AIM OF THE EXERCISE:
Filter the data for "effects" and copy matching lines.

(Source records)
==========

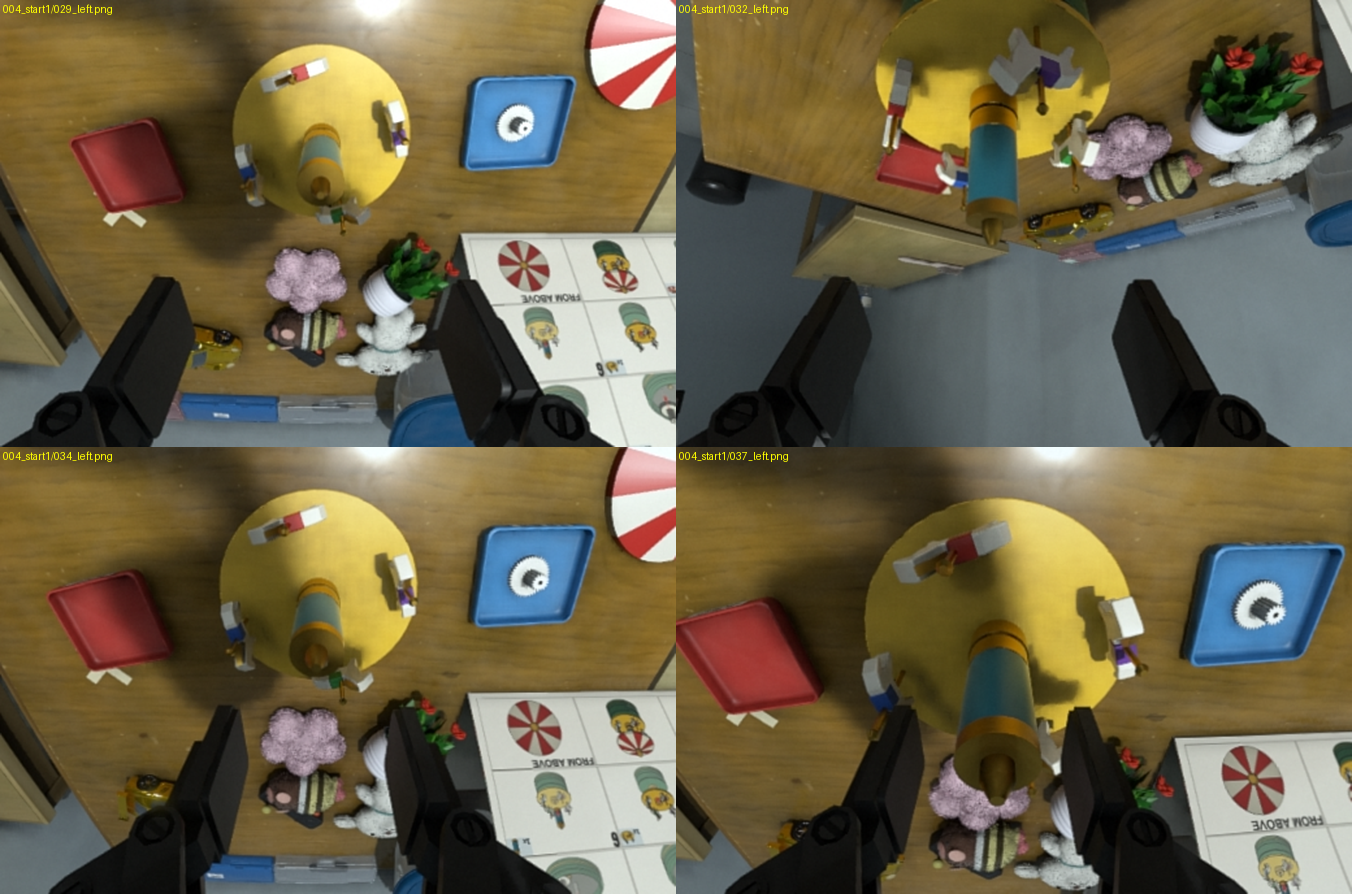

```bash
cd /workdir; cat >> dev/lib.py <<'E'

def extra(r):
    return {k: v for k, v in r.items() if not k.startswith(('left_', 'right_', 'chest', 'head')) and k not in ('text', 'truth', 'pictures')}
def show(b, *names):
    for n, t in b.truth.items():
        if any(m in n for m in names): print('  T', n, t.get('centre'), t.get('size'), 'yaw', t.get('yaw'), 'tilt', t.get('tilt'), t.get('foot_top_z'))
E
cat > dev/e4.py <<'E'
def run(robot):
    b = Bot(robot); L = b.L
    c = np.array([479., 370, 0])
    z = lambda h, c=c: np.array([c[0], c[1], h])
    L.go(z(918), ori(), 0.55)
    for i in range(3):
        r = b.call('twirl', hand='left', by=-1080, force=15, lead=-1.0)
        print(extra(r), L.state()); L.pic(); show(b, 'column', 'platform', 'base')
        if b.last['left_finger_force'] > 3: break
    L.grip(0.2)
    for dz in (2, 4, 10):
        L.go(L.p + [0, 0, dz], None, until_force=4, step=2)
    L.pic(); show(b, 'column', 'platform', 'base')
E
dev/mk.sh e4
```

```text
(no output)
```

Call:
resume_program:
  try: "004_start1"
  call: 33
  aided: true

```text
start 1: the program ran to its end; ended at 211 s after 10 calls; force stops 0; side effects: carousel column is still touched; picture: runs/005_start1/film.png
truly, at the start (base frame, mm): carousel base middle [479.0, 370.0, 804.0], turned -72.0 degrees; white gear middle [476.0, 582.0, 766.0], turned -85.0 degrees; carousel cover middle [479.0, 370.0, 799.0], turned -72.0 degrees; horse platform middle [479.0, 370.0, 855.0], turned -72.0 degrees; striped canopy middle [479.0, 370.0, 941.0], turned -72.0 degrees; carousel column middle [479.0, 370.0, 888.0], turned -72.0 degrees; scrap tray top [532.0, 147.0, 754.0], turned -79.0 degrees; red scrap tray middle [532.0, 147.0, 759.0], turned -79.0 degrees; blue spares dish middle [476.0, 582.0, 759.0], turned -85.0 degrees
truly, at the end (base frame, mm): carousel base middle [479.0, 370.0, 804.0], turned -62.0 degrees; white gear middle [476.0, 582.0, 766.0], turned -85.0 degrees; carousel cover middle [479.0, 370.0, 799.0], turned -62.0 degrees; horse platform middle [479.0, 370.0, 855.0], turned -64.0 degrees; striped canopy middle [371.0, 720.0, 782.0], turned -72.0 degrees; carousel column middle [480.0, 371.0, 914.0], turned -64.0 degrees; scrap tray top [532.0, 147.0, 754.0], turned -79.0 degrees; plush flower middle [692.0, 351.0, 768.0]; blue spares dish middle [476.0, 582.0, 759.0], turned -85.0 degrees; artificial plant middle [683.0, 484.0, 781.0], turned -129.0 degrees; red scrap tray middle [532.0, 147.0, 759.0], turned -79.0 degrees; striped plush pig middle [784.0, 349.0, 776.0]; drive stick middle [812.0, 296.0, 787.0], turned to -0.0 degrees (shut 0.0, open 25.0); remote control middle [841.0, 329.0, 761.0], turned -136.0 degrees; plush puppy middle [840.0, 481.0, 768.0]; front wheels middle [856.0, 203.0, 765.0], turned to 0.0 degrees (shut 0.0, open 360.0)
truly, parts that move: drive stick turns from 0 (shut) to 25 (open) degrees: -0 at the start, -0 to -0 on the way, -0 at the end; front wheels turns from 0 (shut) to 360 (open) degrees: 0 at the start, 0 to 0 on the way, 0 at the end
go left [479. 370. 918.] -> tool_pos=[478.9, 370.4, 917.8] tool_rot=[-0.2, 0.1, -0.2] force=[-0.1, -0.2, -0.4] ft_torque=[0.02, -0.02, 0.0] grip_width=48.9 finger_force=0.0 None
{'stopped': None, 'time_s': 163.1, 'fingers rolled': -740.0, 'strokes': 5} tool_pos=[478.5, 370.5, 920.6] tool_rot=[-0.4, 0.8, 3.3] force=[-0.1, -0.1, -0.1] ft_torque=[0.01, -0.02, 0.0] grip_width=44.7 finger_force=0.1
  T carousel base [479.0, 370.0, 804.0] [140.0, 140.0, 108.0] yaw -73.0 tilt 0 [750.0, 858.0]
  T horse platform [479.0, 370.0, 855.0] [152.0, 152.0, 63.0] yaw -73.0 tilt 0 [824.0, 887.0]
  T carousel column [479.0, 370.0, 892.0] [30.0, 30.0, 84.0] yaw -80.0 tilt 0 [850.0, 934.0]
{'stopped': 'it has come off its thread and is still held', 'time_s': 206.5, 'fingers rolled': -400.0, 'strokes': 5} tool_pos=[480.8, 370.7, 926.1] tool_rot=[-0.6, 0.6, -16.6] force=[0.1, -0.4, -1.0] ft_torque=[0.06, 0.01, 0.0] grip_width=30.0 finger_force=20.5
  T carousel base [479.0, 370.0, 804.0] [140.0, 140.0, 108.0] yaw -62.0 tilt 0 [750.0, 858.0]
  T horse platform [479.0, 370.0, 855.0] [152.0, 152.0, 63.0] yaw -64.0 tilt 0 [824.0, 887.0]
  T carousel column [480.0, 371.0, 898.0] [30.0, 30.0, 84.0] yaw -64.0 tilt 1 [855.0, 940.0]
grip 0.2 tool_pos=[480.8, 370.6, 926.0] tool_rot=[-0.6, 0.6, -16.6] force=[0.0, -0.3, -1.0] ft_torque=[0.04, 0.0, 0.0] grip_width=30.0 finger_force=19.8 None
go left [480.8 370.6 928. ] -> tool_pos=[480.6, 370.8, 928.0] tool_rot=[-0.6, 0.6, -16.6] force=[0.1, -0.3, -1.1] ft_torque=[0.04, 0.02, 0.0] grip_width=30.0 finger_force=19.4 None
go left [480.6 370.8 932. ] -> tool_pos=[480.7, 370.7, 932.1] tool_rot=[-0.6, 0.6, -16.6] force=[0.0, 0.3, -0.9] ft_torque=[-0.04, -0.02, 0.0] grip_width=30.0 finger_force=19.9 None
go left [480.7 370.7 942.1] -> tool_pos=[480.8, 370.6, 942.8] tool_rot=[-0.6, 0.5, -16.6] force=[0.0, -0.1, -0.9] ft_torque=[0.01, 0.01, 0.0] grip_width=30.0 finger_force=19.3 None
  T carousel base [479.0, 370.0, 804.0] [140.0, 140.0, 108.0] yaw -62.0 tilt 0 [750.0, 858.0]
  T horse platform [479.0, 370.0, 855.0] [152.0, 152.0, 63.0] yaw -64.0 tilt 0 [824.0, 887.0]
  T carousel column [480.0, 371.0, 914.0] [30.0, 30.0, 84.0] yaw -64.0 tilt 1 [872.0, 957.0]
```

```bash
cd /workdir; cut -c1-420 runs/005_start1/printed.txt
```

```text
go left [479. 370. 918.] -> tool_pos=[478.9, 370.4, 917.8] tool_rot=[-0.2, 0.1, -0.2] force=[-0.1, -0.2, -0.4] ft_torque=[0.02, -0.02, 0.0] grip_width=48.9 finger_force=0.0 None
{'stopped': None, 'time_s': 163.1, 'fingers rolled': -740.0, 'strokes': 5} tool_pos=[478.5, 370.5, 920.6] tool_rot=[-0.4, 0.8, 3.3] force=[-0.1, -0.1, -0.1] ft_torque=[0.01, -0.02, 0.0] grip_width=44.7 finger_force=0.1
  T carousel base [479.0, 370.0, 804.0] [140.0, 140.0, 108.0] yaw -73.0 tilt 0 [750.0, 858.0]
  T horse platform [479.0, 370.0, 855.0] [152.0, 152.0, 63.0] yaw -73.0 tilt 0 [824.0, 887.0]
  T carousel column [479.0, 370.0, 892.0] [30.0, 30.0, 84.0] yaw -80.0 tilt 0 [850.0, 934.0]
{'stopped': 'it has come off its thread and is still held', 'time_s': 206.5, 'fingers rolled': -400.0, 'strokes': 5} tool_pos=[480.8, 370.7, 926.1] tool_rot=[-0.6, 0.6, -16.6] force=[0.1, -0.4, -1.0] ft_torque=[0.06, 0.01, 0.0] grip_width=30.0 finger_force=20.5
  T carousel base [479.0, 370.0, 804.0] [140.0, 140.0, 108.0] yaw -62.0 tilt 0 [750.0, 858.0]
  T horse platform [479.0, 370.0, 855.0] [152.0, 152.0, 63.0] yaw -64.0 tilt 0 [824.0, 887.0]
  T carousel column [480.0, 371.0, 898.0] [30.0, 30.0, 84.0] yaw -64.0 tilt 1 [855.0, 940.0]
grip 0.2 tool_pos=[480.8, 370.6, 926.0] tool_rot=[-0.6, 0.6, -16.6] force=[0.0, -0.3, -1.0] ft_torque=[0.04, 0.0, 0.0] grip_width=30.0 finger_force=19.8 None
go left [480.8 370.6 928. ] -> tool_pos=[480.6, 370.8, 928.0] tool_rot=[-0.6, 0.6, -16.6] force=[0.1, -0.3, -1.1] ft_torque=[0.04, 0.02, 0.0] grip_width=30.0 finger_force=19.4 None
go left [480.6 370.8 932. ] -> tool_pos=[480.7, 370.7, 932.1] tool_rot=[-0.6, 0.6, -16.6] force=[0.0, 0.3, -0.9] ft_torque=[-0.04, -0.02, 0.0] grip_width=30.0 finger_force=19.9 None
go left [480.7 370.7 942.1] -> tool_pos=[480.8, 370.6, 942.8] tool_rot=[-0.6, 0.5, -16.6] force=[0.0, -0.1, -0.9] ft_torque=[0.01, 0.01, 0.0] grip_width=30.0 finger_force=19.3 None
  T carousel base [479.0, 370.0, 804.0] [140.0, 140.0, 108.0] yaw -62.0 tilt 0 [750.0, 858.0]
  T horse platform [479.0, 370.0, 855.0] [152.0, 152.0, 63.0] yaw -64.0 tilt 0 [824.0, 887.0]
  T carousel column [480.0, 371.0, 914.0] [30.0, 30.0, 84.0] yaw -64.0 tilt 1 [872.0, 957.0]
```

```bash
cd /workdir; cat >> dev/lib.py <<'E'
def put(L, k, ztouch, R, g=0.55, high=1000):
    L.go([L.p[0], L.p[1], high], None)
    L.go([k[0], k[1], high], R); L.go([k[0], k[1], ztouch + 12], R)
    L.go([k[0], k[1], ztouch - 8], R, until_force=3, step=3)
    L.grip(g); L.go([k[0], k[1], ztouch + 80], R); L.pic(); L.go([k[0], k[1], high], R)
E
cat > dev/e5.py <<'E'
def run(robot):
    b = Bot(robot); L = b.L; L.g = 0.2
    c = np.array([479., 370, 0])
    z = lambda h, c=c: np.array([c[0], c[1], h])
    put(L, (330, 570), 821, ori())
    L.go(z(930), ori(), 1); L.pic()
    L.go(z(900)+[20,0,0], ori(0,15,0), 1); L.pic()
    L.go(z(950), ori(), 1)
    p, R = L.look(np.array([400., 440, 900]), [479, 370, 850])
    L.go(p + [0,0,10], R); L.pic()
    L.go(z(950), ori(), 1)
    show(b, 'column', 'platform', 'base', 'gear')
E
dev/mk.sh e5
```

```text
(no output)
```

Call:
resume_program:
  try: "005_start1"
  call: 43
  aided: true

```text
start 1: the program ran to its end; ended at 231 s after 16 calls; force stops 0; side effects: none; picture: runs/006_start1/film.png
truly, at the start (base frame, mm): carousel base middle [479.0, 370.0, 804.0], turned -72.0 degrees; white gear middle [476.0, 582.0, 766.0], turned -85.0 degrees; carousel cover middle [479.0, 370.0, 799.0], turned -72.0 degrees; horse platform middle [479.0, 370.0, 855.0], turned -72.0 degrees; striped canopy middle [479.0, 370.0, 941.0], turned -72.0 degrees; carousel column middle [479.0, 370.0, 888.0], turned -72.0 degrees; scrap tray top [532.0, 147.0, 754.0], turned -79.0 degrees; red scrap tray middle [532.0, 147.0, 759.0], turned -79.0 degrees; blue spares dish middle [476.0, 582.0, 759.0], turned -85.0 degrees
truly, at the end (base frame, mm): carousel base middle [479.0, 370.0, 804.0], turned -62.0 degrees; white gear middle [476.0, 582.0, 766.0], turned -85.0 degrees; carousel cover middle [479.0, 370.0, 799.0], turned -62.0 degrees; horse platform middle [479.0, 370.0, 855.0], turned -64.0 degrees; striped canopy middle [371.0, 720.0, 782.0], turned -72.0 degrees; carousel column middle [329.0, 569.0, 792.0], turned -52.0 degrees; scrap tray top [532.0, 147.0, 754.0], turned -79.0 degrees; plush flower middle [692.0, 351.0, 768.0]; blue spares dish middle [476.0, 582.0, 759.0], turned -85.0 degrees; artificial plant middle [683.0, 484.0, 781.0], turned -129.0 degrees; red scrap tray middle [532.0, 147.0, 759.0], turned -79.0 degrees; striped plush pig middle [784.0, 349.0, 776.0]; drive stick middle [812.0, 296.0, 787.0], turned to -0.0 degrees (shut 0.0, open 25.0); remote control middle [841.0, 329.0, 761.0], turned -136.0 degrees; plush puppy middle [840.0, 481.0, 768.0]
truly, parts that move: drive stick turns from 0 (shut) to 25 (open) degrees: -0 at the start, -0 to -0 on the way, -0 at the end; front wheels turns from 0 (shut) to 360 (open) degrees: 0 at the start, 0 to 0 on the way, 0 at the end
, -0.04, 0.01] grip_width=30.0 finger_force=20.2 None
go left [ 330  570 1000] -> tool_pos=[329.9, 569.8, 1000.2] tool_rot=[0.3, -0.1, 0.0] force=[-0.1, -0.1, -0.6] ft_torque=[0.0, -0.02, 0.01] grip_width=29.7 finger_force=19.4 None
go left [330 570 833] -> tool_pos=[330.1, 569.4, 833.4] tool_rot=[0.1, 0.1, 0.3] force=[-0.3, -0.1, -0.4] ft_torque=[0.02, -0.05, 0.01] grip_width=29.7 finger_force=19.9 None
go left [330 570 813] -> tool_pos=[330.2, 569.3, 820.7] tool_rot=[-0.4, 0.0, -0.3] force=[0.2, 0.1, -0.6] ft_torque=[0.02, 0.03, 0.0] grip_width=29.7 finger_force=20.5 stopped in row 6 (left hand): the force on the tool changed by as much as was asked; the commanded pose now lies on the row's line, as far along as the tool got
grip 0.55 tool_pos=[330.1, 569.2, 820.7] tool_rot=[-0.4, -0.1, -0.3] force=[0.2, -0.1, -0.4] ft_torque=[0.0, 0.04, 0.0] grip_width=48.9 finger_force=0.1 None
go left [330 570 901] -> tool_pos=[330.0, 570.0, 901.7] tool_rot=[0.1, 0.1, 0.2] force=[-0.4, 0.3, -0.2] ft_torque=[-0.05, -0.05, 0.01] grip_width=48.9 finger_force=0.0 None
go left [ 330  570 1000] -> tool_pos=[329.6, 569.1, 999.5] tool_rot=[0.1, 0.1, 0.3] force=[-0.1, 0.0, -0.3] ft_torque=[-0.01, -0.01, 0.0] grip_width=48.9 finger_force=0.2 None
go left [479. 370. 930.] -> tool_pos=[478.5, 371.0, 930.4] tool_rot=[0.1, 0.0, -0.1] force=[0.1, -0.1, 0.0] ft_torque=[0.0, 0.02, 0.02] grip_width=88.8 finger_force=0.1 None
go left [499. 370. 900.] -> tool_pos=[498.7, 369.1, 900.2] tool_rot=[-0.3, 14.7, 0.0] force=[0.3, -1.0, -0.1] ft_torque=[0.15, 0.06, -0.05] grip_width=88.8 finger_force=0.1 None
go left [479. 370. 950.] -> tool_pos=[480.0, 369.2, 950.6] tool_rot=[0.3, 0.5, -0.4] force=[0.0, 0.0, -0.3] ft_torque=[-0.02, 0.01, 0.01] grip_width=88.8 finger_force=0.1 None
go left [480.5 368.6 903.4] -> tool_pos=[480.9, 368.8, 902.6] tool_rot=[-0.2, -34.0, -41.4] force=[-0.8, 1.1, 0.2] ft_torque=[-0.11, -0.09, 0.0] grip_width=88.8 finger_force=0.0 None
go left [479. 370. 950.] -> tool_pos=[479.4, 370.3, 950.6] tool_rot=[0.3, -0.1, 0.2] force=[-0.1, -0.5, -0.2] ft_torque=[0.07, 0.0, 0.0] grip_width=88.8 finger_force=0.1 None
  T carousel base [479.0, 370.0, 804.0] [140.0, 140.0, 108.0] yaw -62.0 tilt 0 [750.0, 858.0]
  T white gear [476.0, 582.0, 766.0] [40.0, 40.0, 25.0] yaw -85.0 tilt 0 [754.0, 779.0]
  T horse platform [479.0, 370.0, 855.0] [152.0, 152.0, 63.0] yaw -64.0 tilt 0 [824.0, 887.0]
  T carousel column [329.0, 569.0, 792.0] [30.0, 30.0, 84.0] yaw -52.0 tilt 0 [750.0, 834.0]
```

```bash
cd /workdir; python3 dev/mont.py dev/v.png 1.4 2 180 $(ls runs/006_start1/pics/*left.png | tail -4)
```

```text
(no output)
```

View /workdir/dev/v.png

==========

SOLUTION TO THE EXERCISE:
start 1: the program ran to its end; ended at 211 s after 10 calls; force stops 0; side effects: carousel column is still touched; picture: runs/005_start1/film.png
start 1: the program ran to its end; ended at 231 s after 16 calls; force stops 0; side effects: none; picture: runs/006_start1/film.png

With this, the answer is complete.